Tous ceux qui l’ont connu voudront rendre témoignage de l’extrême vivacité de son esprit, de la sympathie de son accueil et surtout de l’exquise générosité de son cœur. Il était là-bas l’ami des Canadiens. Pas une fête à laquelle il ne prêtât son appui. Il présidait, avec quel charme et quel éclat, les banquets organisés par nous et s’amusait fort de les voir tous tourner à son honneur. « Encore un qu’on dirait fait pour moi », avait-il coutume de dire, quand le dernier toast avait été porté. Lui seul, à la vérité, pouvait s’en plaindre. Tous les cœurs allaient spontanément vers lui. Nous ressentions quelque orgueil de le savoir des nôtres. Il était pour nous tout le Canada ; et l’hommage qu’il recevait se doublait chez nous de l’intensité de tous nos souvenirs lointains.

Il savait à chacun dire le mot qu’il faut. Sans effort, il se prêtait à nos confidences, consentait à écouter nos rêves et, souvent, à défendre contre nous-mêmes nos illusions. C’est qu’il était venu à la diplomatie par le Quartier latin. Durant son premier séjour en France il avait habité rive gauche et, avide de beau langage plutôt que de jurisprudence, il avait été un assidu des séances du Palais. Il s’y soûlait de français. Vers la fin de sa vie, lorsqu’il évoquait ces heures délicieuses, je ne sais pas s’il se calomniait tout à fait quand il se proclamait le plus ancien parmi les étudiants. N’était-ce pas de sa part une façon charmante de se rapprocher de nous ?
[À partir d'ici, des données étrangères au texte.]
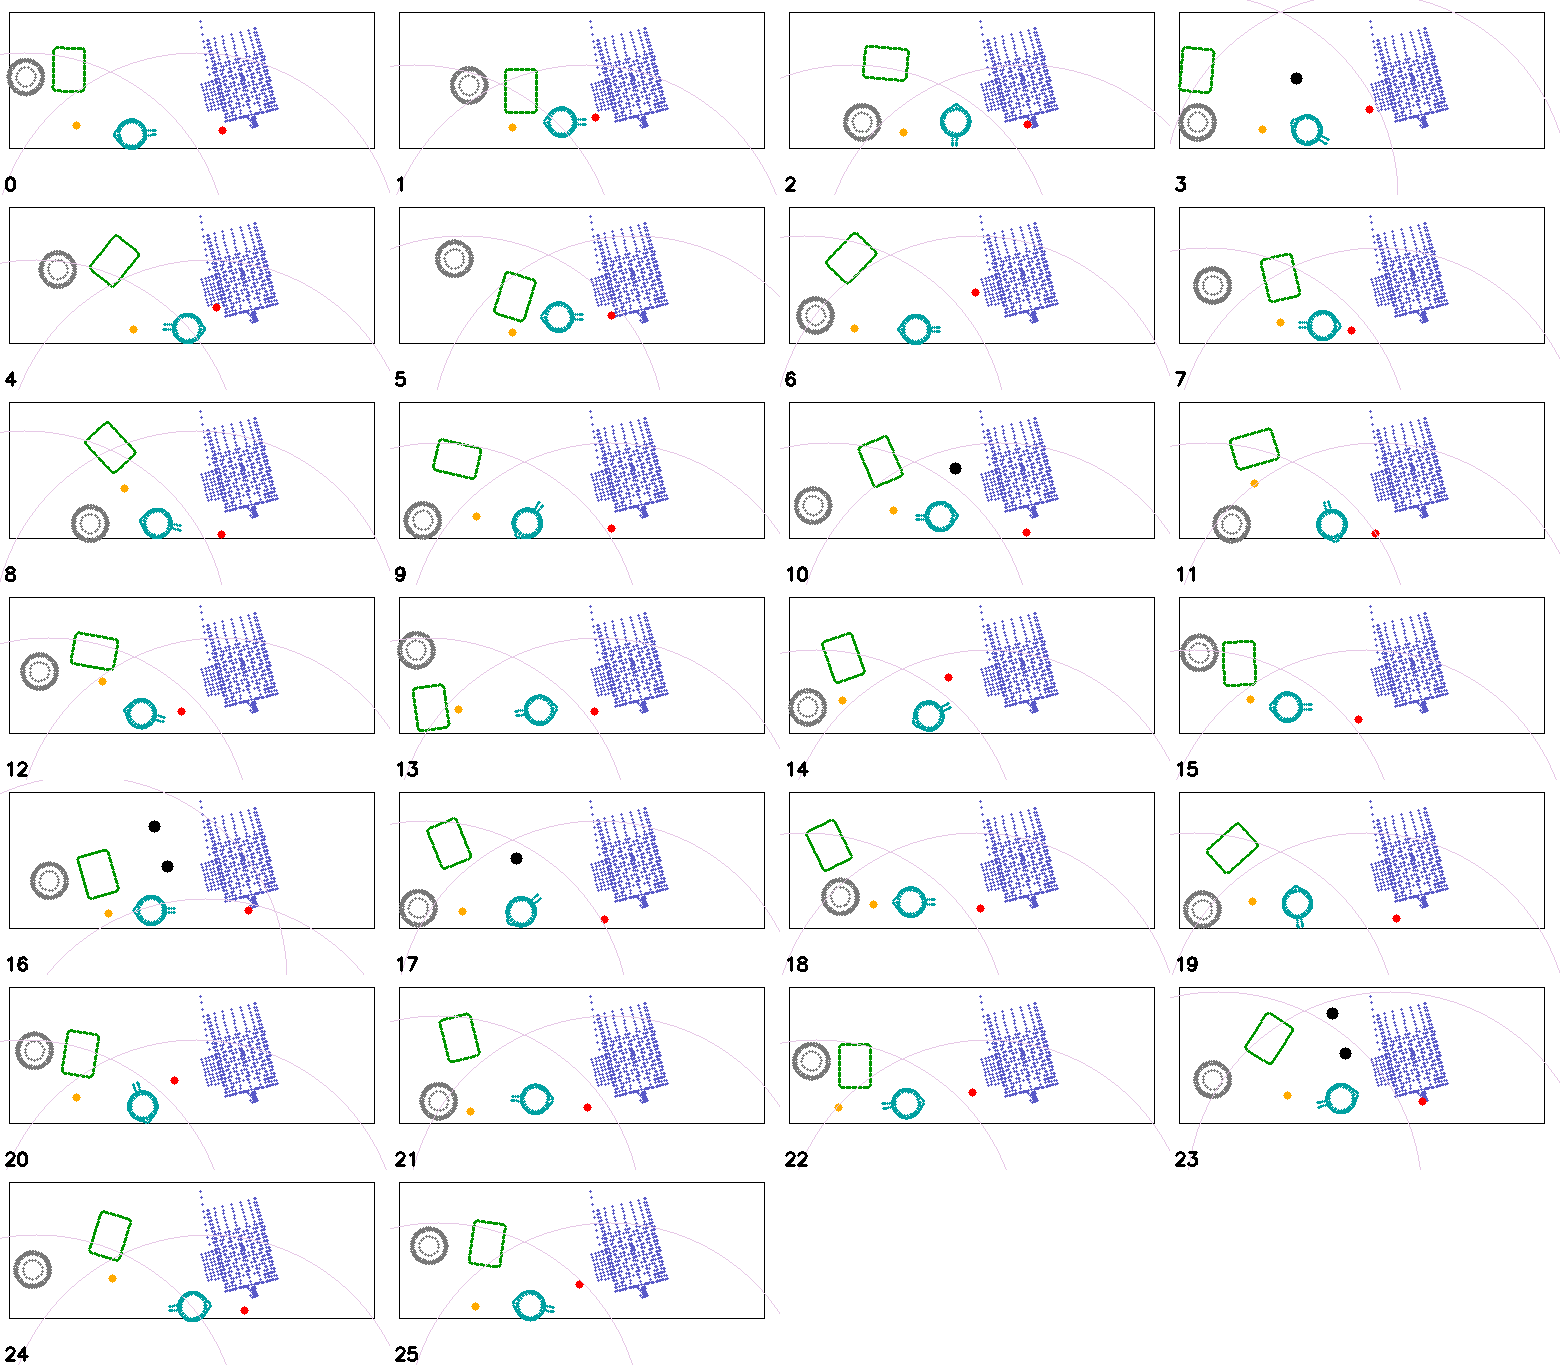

« Il vient de naître », disait-il plaisamment pour marquer l’ingénuité d’un de nos plus grands hommes politiques. Certes, il était trop averti des hommes et des choses pour qu’on en pût dire autant de lui-même ; mais il n’avait pas vieilli. Suivant une expression un peu passée pour ce qu’elle exprime si joliment : il avait su conserver, sous les années, toute l’éclatante jeunesse du cœur. Il avait gardé la plupart de ses anciennes amitiés. S’il racontait le passé, c’était sans mélancolie apparente. Un mot le mettait joyeusement sur la route d’un souvenir. Il jetait dans la conversation nombre d’anecdotes savoureuses où il laissait percer, sous une ombre de sentiment, une pointe d’ironie fine. Non, la vie ne l’avait pas atteint. Il regardait avec indulgence le monde évoluer, et se modifier les idées. Il était d’une aimable philosophie, jugeait les hommes comme ils croient être et les choses comme elles sont.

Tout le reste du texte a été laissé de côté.